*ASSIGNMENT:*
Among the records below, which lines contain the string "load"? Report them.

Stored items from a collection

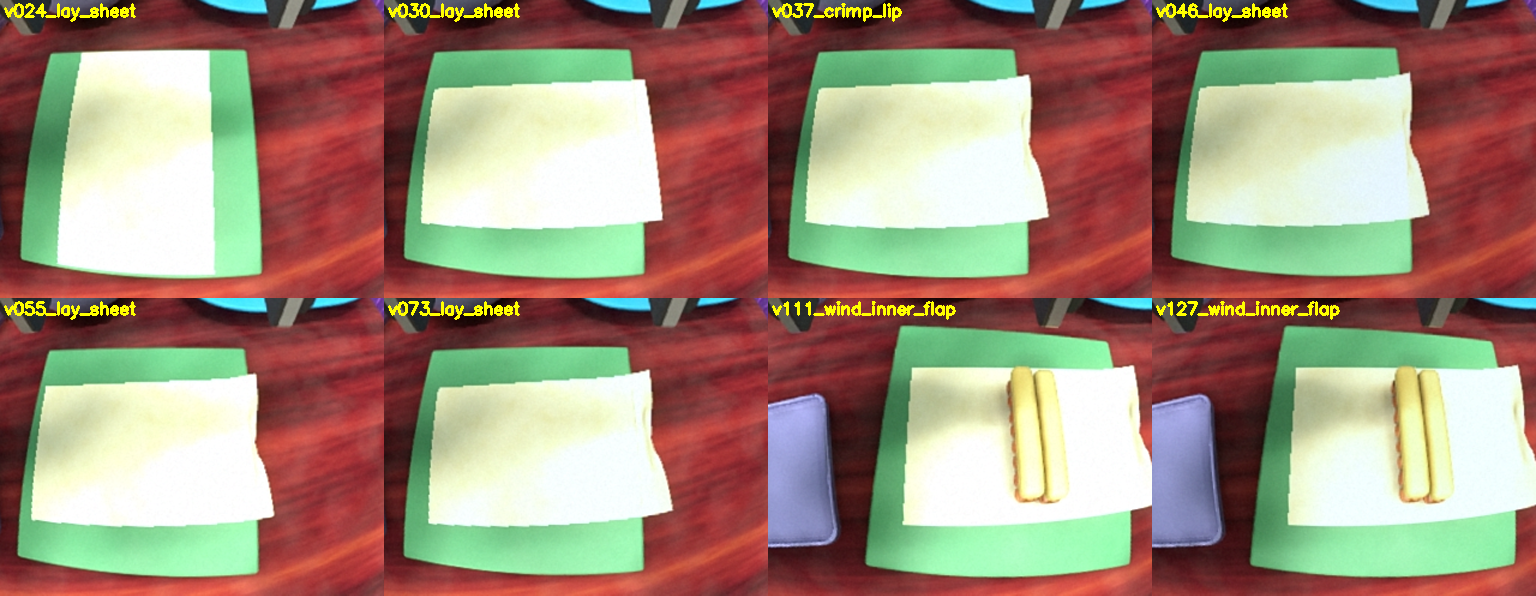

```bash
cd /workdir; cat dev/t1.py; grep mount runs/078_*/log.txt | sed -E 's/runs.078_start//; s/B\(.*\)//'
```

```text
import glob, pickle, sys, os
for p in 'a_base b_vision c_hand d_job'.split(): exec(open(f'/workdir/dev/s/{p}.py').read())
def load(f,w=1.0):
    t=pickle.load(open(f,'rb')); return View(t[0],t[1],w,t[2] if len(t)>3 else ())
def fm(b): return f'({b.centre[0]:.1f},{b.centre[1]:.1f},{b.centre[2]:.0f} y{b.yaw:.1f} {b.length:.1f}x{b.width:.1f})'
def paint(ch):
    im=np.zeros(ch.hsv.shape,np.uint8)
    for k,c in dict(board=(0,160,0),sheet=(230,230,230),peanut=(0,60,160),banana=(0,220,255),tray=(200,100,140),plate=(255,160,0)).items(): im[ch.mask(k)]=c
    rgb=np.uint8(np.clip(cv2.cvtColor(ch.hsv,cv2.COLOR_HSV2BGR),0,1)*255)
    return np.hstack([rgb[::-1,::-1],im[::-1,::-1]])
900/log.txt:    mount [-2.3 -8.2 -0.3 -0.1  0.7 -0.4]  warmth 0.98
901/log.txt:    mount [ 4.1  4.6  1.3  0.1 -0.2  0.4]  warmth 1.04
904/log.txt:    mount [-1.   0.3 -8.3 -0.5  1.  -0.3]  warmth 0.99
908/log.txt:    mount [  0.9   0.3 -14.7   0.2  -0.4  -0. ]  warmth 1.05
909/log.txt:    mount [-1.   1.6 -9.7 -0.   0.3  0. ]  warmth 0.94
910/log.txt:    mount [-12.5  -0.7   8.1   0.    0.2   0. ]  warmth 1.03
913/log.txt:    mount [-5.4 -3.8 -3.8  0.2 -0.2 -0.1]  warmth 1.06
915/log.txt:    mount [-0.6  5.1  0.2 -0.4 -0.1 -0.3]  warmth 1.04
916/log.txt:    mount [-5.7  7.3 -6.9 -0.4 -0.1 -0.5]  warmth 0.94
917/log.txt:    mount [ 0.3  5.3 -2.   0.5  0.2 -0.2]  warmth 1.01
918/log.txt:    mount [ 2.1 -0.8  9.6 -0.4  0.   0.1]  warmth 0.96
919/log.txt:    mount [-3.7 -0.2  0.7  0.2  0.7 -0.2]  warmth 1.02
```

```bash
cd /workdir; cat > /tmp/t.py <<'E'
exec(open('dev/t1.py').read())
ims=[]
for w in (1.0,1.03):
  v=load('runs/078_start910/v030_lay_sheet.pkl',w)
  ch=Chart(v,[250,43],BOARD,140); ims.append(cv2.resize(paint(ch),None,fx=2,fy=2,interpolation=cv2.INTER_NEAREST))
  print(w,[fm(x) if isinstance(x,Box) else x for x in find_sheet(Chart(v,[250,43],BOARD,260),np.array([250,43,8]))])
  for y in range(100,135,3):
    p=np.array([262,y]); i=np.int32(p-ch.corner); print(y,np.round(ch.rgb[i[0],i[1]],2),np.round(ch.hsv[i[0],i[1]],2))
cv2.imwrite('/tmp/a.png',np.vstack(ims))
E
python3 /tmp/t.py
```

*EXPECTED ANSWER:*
def load(f,w=1.0):
    t=pickle.load(open(f,'rb')); return View(t[0],t[1],w,t[2] if len(t)>3 else ())
  v=load('runs/078_start910/v030_lay_sheet.pkl',w)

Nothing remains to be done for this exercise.